Samedi le 31 Oct. Mon cher Fantin j'esperais bien t'avoir envoyé ce petit mot avant - mais pour les lettres tu sais je suis toujours terrible - et maintenant je suis dans le travail jusqu'au cou! - ça fait que j'écris un peu et puis viennent les models et la journée, et le soleil qui se couche bien trop tôt et puis [p. 3] quelqu'un qui entre et rest[e] dîner - et si je sors un instant vlan! la nuit! et moi éreinté, tombant de someil et incapable de rien faire! - Ah que je voudrais bien te voir! - te causer pendant deux jours de suite! j'ai tant de choses a te dire - mais je crains que de cette façon, elles ne te seront jamais écrites! - Je viens de voir un tableau de Legros[8] dans une Exposition d'hiver ici - C'est fort bien! tres bien - "Les demoiselles de Ste Marie" - Un fond d'église - des jeunes filles assises - un moine jouant de l'orgue, ou espece de claveçin - et un pretre lisant ou chantant - Le tout j'aime beaucoup - la composition en est charmant - le dessin tres tiré - et il y a grand progrès - toujours dans les mêmes données - Mais le pretre par exemple fait tache et n'est pas bien dans l'arangement des couleurs du tableau ni les lignes non plus - Du reste je trouve l'oeuvre de Legros pour ainsi dire l'oeuvre d'un viellard - et son art, sans espoir! -

Le docteur Hart[9], a été ici - il est ravi de tes deux bouquets - il les a emporté pour les faire encadrer de suite - Je lui ai donné ton adresse et il est parti en promettant de t'écrire immédiatement. - Il en est si content qu'il est probable qu'il t'aura d'autres commandes - Les fleurs ont [p. 4] eu un vrai succès içi et j'espère qu'il y en aura un bon resultat.-

Nov. 3. Voici encore cette lettre! décidement je vais te l'envoyer bientôt ou ça tournera au journal de l'an dernier et il faudrait plutôt la jeter au feu! Voyons de qui vais-je te parler - Edwards[10], je l'ai vu il y a quelque temps, et il est venu me voir - Nous sommes très bien ensemble et il parle de toi toujours avec grande amitié et affection - Il voit Legros mais ne cache point son mepris pour sa poltronerie[11] -

Edwards est même enthousiaste pour moi, étant au fond charmé de ce que Haden[12] a été battu par moi! Quant à Legros il ne lui reste je crois presque personne.

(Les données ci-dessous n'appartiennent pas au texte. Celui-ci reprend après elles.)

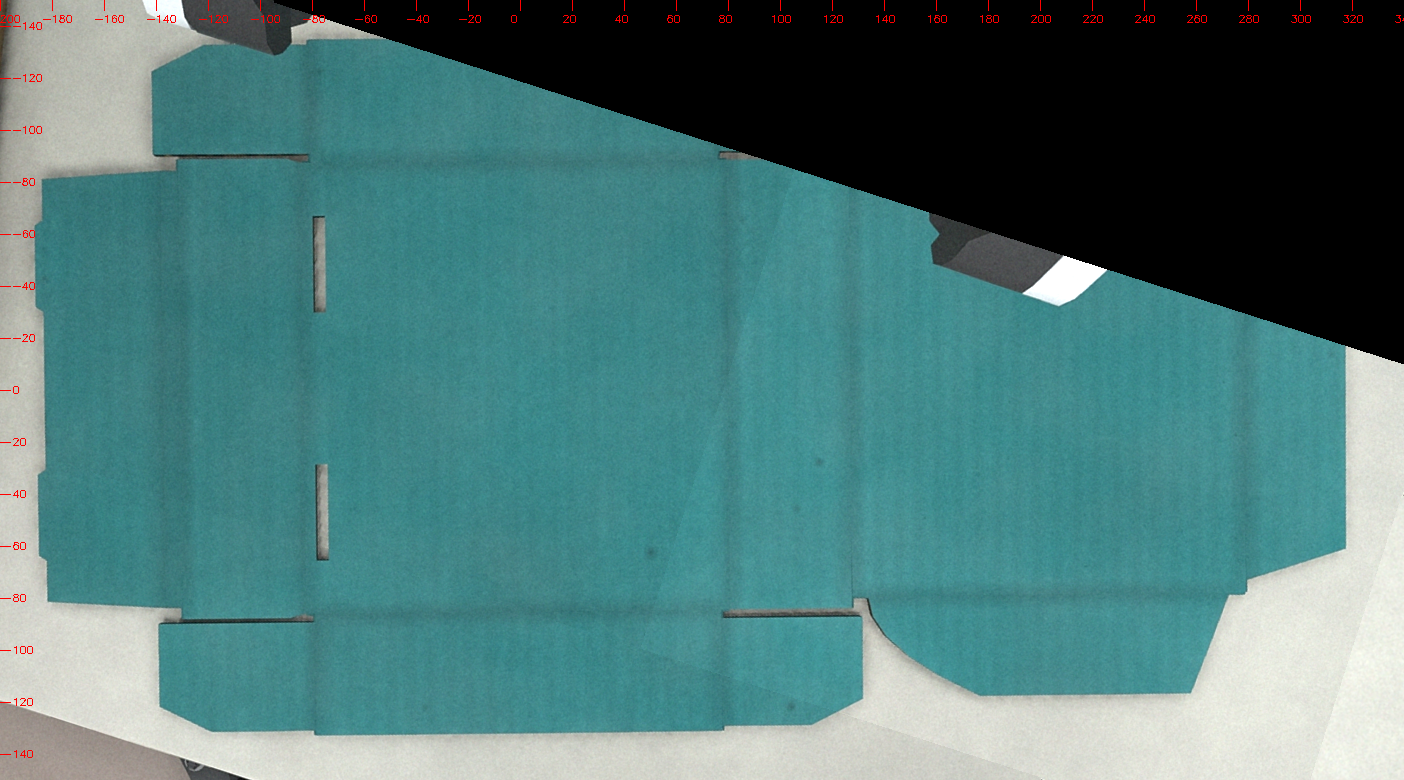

Une espèce de pitié est sa portion parmi ceux qui lui voulaient du bien, une pitié qui à Paris tuerait un homme. [p. 5] Aleco[13] lui tourne le dos et ne lui parle plus - Il n'est plus reçu chez les Ionides - à l'exception du gros frère Constantin[14] qui est très entêté comme tu sais et s'est rangé du côté opposé contre moi - Chez Rossetti[15] Legros ne vient plus de peur sans doute de me rencontrer - car il me fuit de loin! Il fallait voir comme Madame Edwards[16] riait en me racontant la fuite precipitée de Legros en me voyant à l'Académie[17] cet été! - Tu sais il est probable que je ne le batterai plus - il n'en vaut pas la peine - Même ça fait presque pitié tellement est il démoralisé. - Mais c'est trop longtemps causer Legros -

L'affaire Haden et Legros [18]est trop longue pour te l'écrire, mais je l'ai en Anglais et je te l'enverrai tout de même un jour - quelqu'un te la traduira - En attendant je te dirai que Haden s'est rendu méprisable et ridicule au plus haut degré par tous ses derniers procédés - et a perdu l'estime de presque tout le monde - Legros en revenant de Paris après le Salon a raconté içi, qu'il avait donné là-bas une espèce de soirée ou réunion quelconque, et que Fantin est venu y assister sans avoir été invité - Enfin qu'il t'avait reçu avec politesse mêlée de froideur et dignité (tu vois ça d'ici!) pour ne pas avoir de scène - mais qu'à la fin de la soirée il t'avait congédié en te faisant comprendre qu'il ne fallait plus y revenir! - Nov. 19. Je viens de recevoir ta lettre! - Je n'ose pas m'excuser - Seulement si j'avais pu suposer que tu n'aies pas reçu l'argent il y a longtemps, c'est à dire immédiatement après que le docteur Hart emporta les toiles, je t'aurais certainement écrit un mot de suite - Il m'avait promis de te l'envoyer sans perte de temps - Je lui ai écrit ce matin en le priant de t'envoyer les 20 livres de suite - [p. 6] C'est un très gentil garçon, et il doit avoir erreur quelconque de sa part - car il était très content de ses tableaux.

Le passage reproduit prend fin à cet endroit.